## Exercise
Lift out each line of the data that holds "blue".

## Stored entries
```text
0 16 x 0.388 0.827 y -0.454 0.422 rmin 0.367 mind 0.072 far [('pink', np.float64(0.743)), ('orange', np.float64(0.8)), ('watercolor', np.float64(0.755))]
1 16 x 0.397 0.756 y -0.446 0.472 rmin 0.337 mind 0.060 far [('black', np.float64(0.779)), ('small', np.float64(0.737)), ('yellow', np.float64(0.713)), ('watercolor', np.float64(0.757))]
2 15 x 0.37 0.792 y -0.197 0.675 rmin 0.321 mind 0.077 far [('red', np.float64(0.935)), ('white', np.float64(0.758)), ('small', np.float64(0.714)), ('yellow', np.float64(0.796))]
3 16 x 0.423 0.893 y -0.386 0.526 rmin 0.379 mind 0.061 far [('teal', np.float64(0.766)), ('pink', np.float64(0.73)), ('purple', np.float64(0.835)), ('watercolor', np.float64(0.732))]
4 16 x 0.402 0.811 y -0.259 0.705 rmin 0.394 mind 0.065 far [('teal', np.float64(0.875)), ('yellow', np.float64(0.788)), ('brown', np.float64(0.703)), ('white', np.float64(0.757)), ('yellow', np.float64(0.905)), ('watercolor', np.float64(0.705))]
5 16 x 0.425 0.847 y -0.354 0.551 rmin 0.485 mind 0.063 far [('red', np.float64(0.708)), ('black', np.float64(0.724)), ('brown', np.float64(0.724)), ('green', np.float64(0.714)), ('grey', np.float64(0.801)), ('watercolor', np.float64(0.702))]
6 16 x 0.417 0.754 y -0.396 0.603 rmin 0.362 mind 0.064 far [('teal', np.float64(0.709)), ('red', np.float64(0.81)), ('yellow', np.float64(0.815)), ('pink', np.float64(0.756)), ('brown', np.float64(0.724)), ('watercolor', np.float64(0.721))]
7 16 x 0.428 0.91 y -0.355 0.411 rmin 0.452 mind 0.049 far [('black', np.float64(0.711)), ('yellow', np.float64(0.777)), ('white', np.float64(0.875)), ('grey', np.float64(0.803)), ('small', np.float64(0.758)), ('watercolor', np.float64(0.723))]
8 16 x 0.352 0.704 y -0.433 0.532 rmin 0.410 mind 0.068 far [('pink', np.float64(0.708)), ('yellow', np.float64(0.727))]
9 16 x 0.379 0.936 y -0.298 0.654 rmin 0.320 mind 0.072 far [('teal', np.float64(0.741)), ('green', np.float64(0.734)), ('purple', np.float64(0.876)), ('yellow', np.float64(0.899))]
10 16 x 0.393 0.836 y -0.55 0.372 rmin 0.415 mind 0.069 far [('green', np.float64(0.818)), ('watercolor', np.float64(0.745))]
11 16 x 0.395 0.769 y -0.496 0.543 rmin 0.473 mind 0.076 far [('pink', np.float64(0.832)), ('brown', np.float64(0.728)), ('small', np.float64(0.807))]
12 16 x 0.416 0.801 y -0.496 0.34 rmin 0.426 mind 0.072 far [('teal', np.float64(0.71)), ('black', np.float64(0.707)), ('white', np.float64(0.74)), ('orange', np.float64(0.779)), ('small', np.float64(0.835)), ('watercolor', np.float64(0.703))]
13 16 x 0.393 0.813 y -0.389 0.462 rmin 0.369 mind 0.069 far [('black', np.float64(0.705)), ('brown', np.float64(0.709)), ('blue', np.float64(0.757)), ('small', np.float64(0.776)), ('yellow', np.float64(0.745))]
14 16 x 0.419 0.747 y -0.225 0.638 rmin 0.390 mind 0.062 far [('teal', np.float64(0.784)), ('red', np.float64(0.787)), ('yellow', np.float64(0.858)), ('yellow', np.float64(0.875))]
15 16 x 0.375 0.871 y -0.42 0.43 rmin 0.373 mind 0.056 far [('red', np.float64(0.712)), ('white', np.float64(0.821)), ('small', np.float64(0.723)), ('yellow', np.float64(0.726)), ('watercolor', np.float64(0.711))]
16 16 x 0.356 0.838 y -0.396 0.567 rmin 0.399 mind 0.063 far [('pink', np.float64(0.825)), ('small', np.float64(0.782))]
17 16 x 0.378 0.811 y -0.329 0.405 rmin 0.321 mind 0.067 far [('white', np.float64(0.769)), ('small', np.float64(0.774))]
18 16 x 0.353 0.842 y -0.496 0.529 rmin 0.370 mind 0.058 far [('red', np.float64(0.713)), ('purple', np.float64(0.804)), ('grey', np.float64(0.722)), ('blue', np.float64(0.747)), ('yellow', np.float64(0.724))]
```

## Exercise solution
13 16 x 0.393 0.813 y -0.389 0.462 rmin 0.369 mind 0.069 far [('black', np.float64(0.705)), ('brown', np.float64(0.709)), ('blue', np.float64(0.757)), ('small', np.float64(0.776)), ('yellow', np.float64(0.745))]
18 16 x 0.353 0.842 y -0.496 0.529 rmin 0.370 mind 0.058 far [('red', np.float64(0.713)), ('purple', np.float64(0.804)), ('grey', np.float64(0.722)), ('blue', np.float64(0.747)), ('yellow', np.float64(0.724))]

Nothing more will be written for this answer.